Migrants Paris

Les dirigeants de plusieurs pays de l'Union européenne se réunissent dimanche à Bruxelles pour une "réunion de travail informelle", quelques jours avant un sommet des 28 sur l'asile et les migrations. Si on ne connaît pas encore la liste complète des pays participant, l'Elysée a confirmé qu'Emmanuel Macron y serait, et le Premier ministre maltais Joseph Muscat a aussi annoncé sa venue. L'Allemagne, l'Autriche, l'Italie, la Bulgarie, l'Espagne et la Grèce devraient aussi y participer. Les Européens se divisent depuis des mois sur l'orientation à donner à la réforme du système d'asile. Les dirigeants européens avaient fixé le sommet de fin juin comme horizon pour trouver un compromis, mais cette issue semble devenue improbable.

Des désaccords sur la relocalisation des migrants

La modification du règlement de Dublin sera au coeur des discussions. C'est cette législation qui confie principalement la charge du traitement de la demande d'asile aux pays entrée dans l'UE, faisant peser un fardeau disproportionné sur l'Italie et la Grèce par exemple.
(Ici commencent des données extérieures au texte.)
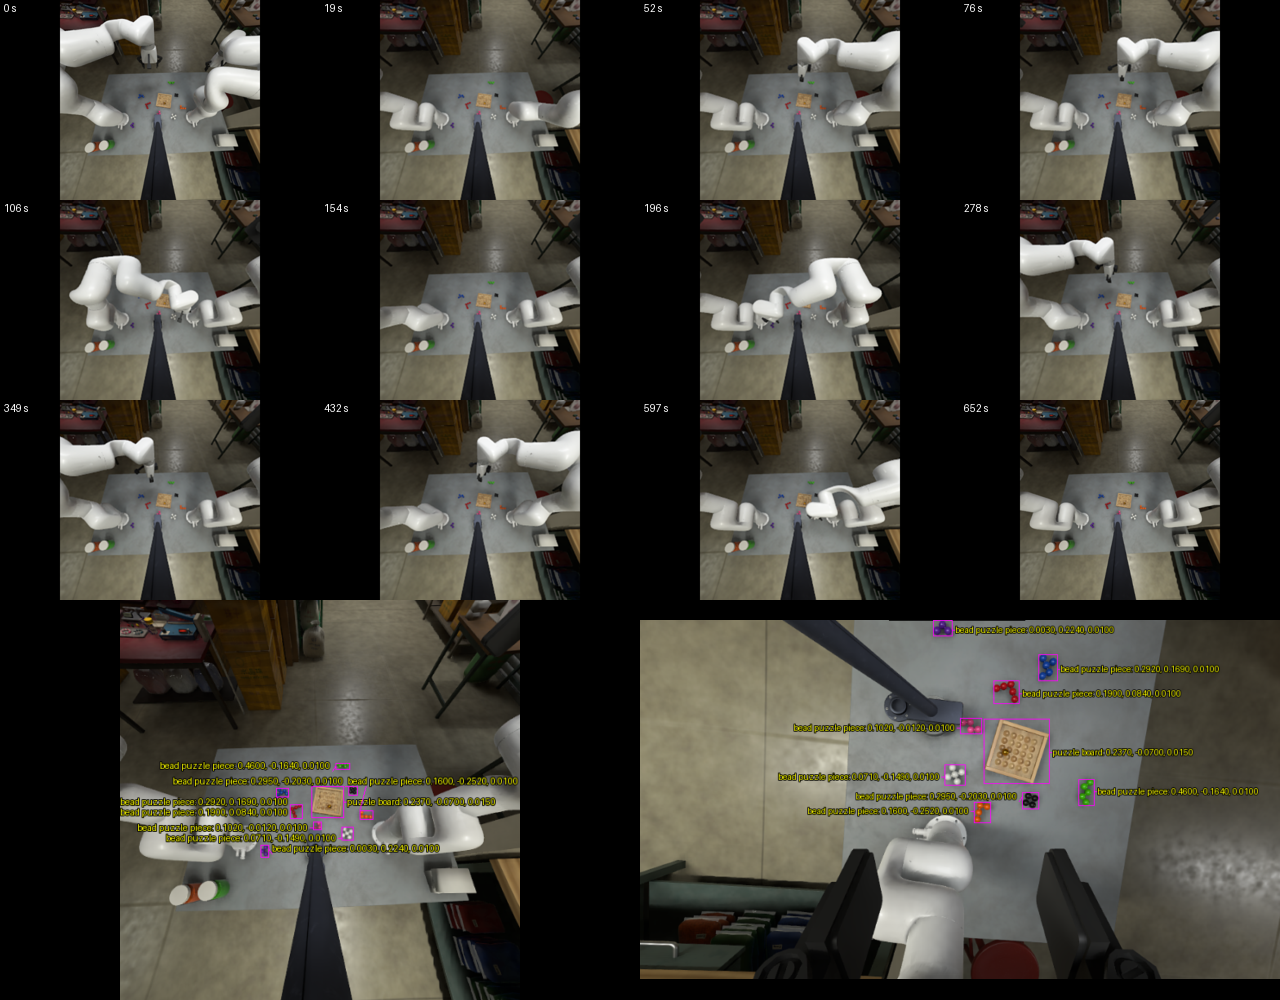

Mais personne n'est d'accord sur la manière de transformer cette législation :

Emmanuel Macron et Angela Merkel, qui se sont rencontrés mardi, ont annoncé qu'ils travaillaient à un accord entre plusieurs pays de l'espace Schengen pour rétablir les règles de Dublin entre certains pays sur une base volontaire.

La Commission européenne propose de réformer le Règlement de Dublin en instaurant notamment une répartition automatique des demandeurs d'asile dans l'UE.
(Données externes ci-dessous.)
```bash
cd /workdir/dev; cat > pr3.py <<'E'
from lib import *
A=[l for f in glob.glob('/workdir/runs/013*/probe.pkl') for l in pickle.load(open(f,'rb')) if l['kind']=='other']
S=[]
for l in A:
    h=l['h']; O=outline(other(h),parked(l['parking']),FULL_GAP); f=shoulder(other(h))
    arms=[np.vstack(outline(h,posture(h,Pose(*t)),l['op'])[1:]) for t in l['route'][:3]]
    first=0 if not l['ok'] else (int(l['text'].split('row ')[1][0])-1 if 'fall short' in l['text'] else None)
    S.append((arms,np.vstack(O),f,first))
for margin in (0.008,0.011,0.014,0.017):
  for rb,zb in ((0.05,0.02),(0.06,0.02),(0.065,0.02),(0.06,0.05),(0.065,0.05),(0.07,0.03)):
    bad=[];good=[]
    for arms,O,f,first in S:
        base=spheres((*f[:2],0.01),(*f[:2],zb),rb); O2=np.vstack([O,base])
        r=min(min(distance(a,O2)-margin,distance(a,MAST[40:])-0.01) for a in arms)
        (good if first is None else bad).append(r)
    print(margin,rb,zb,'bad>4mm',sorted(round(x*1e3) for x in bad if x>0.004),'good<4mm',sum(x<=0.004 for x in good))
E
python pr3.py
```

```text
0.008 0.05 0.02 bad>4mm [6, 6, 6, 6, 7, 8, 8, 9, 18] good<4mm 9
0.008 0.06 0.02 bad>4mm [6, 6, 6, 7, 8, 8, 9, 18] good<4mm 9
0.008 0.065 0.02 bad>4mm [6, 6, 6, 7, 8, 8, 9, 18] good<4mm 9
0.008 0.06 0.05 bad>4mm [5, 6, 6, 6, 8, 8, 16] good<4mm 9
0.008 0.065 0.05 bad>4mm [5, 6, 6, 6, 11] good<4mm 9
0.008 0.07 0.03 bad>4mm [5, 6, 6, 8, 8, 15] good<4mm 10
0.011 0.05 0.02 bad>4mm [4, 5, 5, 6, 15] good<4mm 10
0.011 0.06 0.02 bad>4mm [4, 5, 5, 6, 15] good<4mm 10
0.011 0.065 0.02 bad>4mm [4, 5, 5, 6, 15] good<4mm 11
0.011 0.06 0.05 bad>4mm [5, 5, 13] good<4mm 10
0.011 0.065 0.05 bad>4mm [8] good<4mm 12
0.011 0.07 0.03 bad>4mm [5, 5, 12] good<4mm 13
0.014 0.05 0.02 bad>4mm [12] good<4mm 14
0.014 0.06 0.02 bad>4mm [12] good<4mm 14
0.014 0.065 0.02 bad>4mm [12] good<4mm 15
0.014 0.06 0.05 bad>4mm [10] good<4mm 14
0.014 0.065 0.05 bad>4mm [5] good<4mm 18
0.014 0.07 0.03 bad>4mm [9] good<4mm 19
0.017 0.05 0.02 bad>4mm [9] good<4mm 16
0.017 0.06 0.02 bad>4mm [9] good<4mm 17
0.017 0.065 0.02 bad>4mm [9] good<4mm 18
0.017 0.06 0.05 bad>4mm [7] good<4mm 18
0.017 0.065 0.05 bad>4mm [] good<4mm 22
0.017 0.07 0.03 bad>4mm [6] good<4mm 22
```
Cette solution est jugée insuffisante par les Italiens notamment, qui veulent une répartition permanente des migrants, et totalement inadmissible par les pays dits de Visegrad (Hongrie, République tchèque, Pologne, Slovaquie), qui veulent garder leurs frontières hermétiques.

Deux options pour sortir de l'impasse

"En juin nous n'aurons pas de résultat sur la réforme de Dublin, c'est clair, car le point de relocalisation des réfugiés bloque. Mais on peut faire mieux sur Frontex et les actions extérieures", expliquait la semaine dernière une source à l'Elysée citée par l'AFP.

Pour sortir de l'impasse, l'UE envisage en effet la création de "plateformes régionales de débarquement" en dehors du territoire de l'Union pour les migrants secourus en mer. Objectif, faire baisser la pression migratoire en Europe (qui a déjà considérablement diminué depuis 2015) pour convaincre les pays de l'UE les plus réticents d'accepter un partage plus équitable de la charge de l'asile. Aucun pays n'est cité dans le texte européen pour la localisation des "plateformes", mais une source européenne a indiqué à l'AFP que la Tunisie faisait partie des lieux envisagés, tandis que le nom de l'Albanie a souvent été associé à ce type de projets.

A trois jours du sommet, les Européens ne semblent être d'accord que sur un seul point : la nécessité de "renforcer la protection des frontières extérieures" de l'UE. Le sujet a été abordée en fin de semaine dernière entre Emmanuel macron et Giuseppe Conte lors de leur rencontre à Paris. L'idée est de faire de Frontex "une police des frontières européennes en augmentant fortement ses effectifs", avait indiqué l'Elysée.